CHICAGO — Nearly one-third of elderly general medicine patients were readmitted within 30 days in a retrospective analysis of 164 patients.
Neither inpatient providers nor a standardized algorithm accurately predicted which patients would be readmitted, Dr. Nazima Allaudeen and her associates reported in a poster at the annual meeting of the Society of Hospital Medicine.
“My take-home from this is [that] all of our patients are at risk,” she said in an interview. “Whatever intervention you're going to put in place—whether it be educating your patients more, making sure they have better social support, better patient medication—you really need to do it for everyone.”
Among 159 patients aged 65 years or older, discharged from the general medicine service at the University of California San Francisco Medical Center during a 5-week period beginning March 17, 2008, 52 (32.7%) were readmitted within 30 days. Five patients died during the 30-day postdischarge period.
The rate is much higher than was identified in a recent Northwestern University study in which nearly 20% of 11,855,702 Medicare beneficiaries were rehospitalized within 30 days (N. Engl. J. Med. 2009;360:1418-28).
The higher rate could be explained by the fact that data on unscheduled readmissions to other hospitals were captured—data often missed in other studies, said Dr. Allaudeen, of the Veterans Affairs Palo Alto (Calif.) Health Care System. The researchers reviewed electronic medical records at the local county hospital as well as their own institution, and telephoned patients or caregivers to determine readmission to outside hospitals. They also excluded patients who died during the 30-day postdischarge period.

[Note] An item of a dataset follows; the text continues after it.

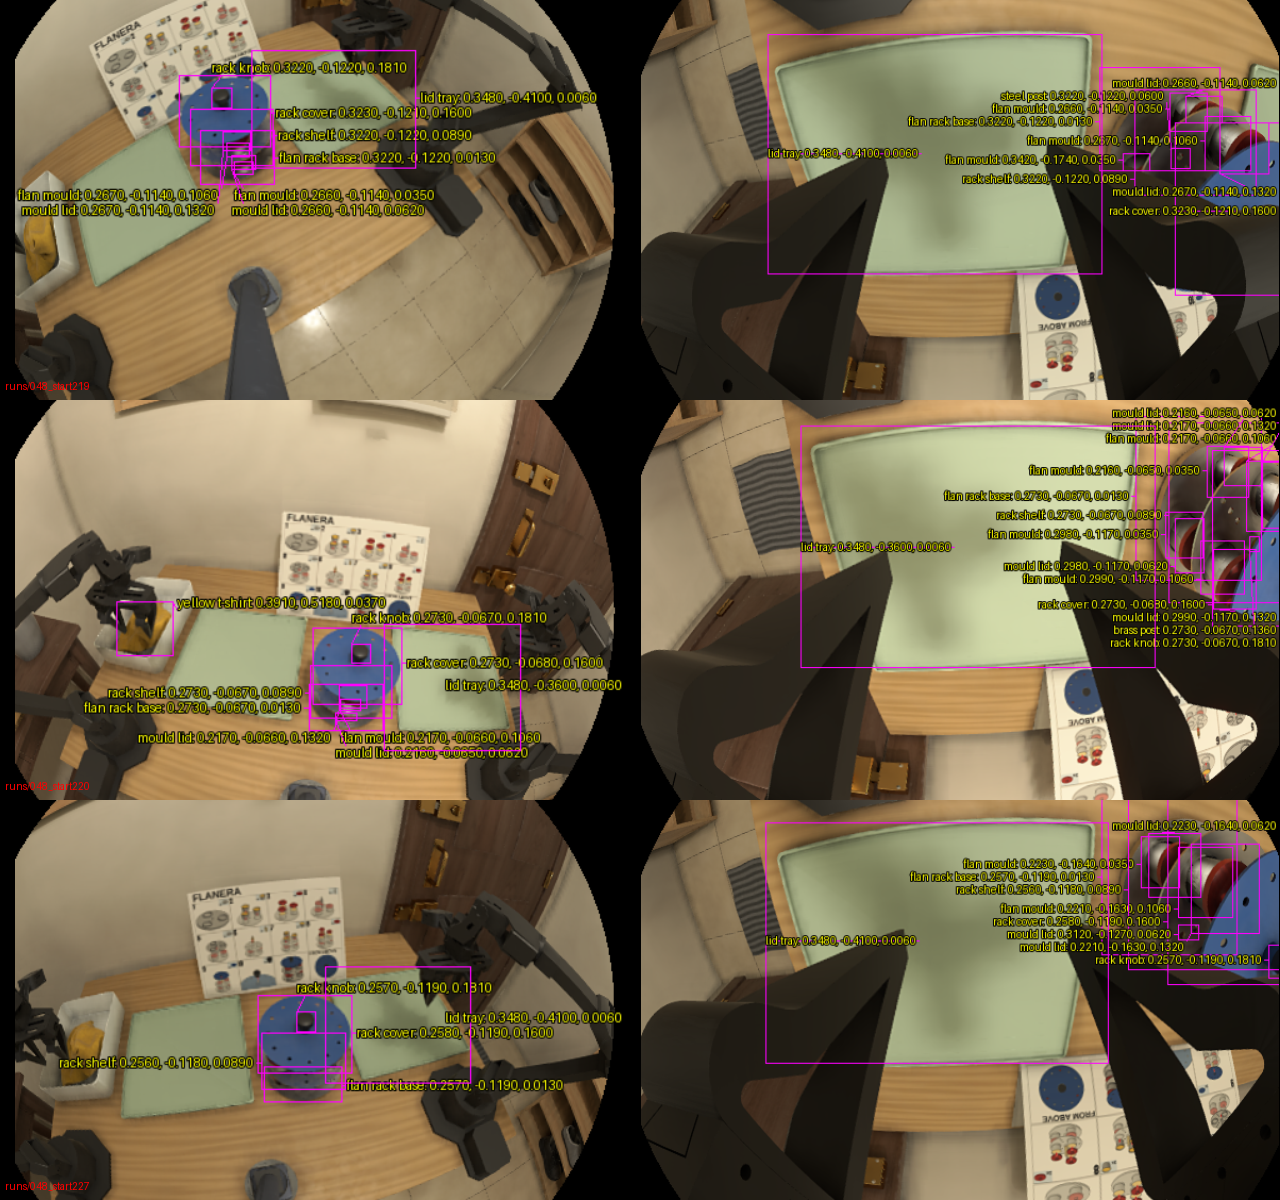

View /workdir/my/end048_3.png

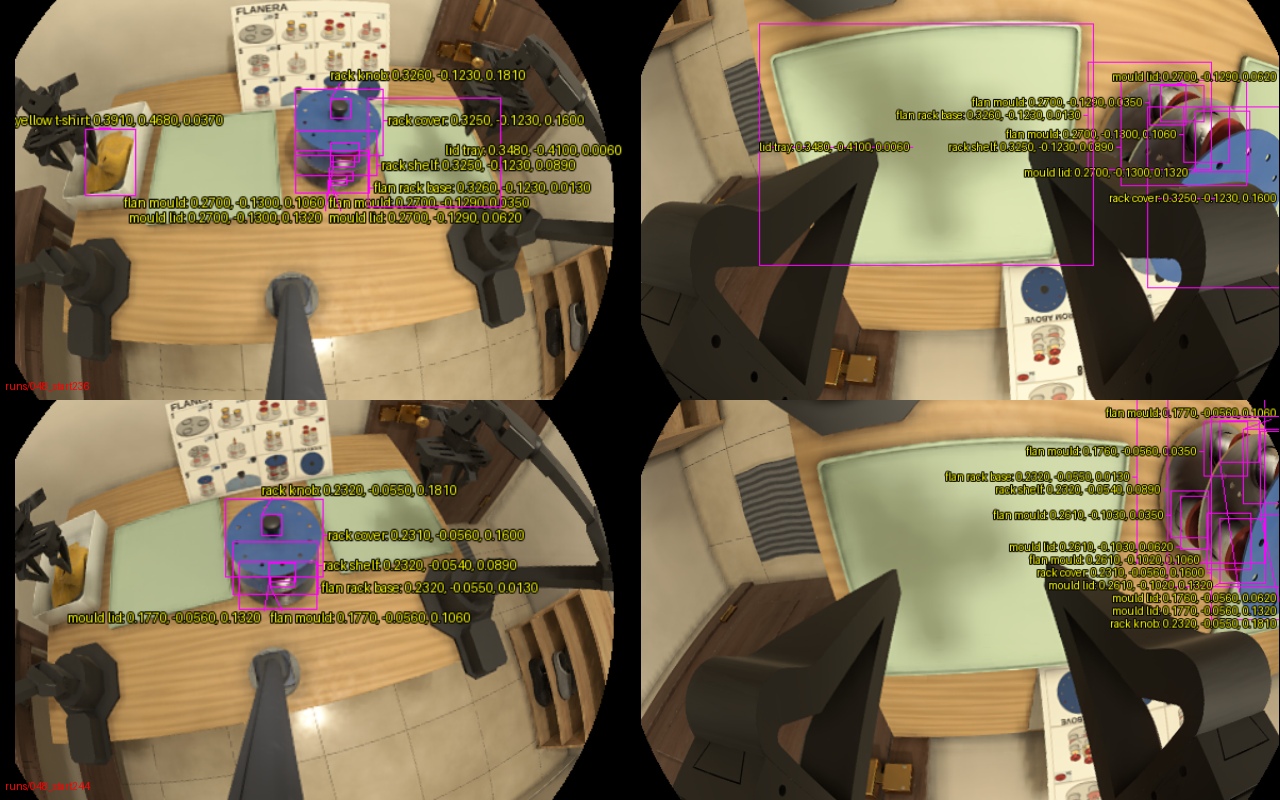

In the current study, attending physicians did the best job of predicting who would be readmitted. Their mean predicted readmission rate of 32.5% fell just shy of the actual 32.7% rate. The predicted readmission rate was 41.5% using the probability of repeat admission (Pra) algorithm, which was calculated using eight variables extracted during chart review.
Readmissions cause significant distress to patients and caregivers, and are associated with considerable financial costs. The authors contend that it is especially critical for hospitals to have in place systematic interventions targeting general medicine patients now that Medicare may be changing reimbursement policies for hospital readmissions.
The authors disclosed no conflicts of interest.